Я не мог любить своих камрадов, потому что любил товарищей, убитых теми, ради которых сражались мои камрады. (Это была форма сохранения верности моим товарищам.) Погубив партию, они лишили смысла борьбу моей юности и загнали меня внутрь самого себя. Я жил на затерянном островке своей души, словно годами сидел в клозете. У меня оставались лишь эстетика и моя частная жизнь, но и это они разрушили приказом явиться на призывной пункт. Сражаться с оружием в руках ради них? Стрелять ради них в солдат других армий, которые, быть может — слабая надежда оживала во мне при этой мысли, — были в состоянии изменить мою жизнь? Уже само предположение было абсурдным.

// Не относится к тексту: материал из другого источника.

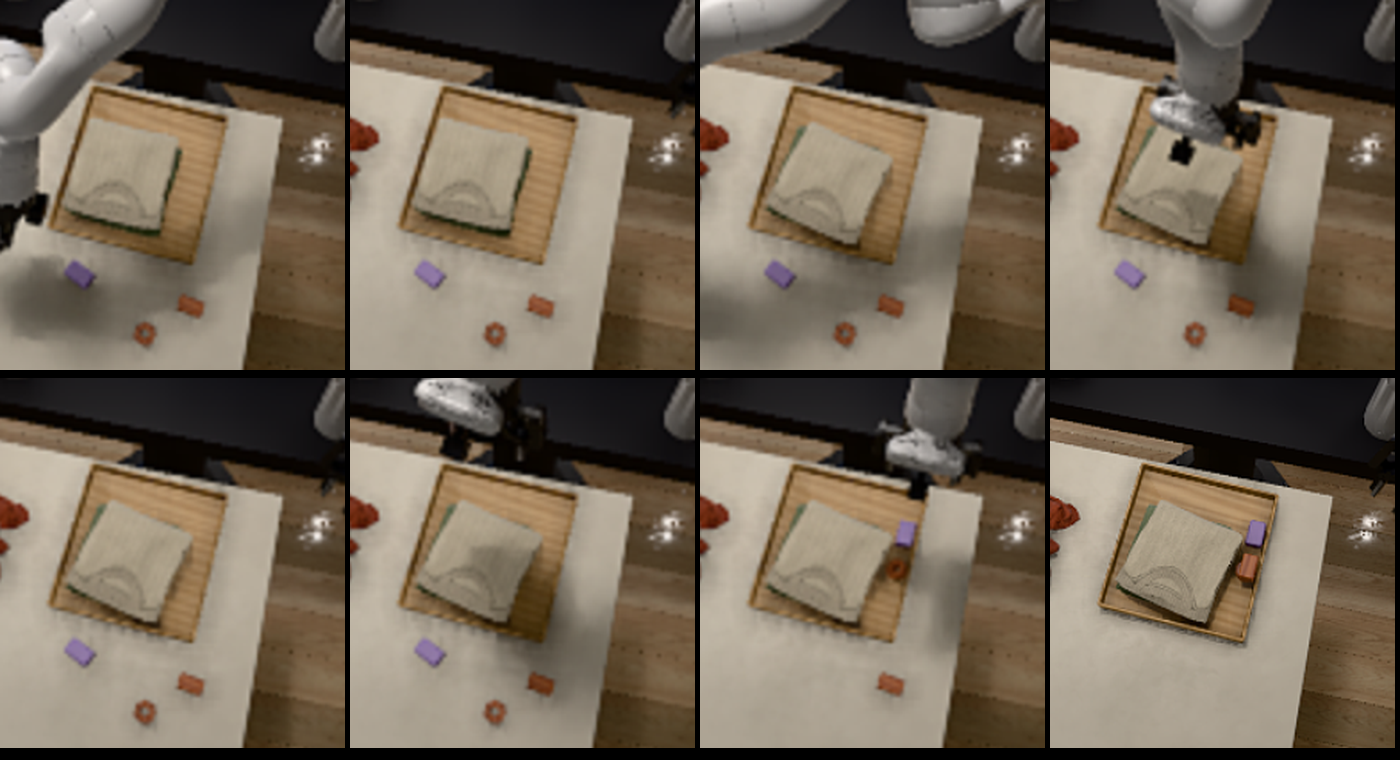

Итак, я сделал выводы из своей политической ситуации. Я не мог предполагать, что через шесть недель рядом с Гитлером разорвется бомба. Мое маленькое приватное 20 июля состоялось уже 6 июня. Я дерзнул совершить шаг к свободе, в которой мне отказывает даже умный генерал Шпейдель, освятитель немецких дивизий новейшего исторического момента, уже овеянных, словно легендой, свободолюбивыми речами и попирающими свободу делами, — да, говорю, отказывает даже вполне превосходный в остальном генерал Шпейдель, когда в своей книге о вторжении пишет: «Ему, — имеется в виду маршал Роммель, — было ясно, что на такое действие, — подразумевается предложение западным державам о перемирии, то есть дезертирство, — и на метафизическую ответственность мог быть способен, имел право и обязан был пойти только высший военный вождь, а не отдельный солдат и офицер, который не мог обладать столь высокой проницательностью».
Я, хотя и был всего лишь «отдельным солдатом», обладал «столь высокой проницательностью», сколь и соответствующей метафизической, а также рациональной ответственностью. А кроме того, меня всегда тянуло к диким, глухим местам. Подобно тому как из головы Зевса родилась Афина Паллада — чтобы воспользоваться столь же популярной в военных кругах, сколь и затертой метафорой, — так в моей голове возникла мысль о дезертирстве. Или, другими словами: я решил сбежать. Тут все было ясно.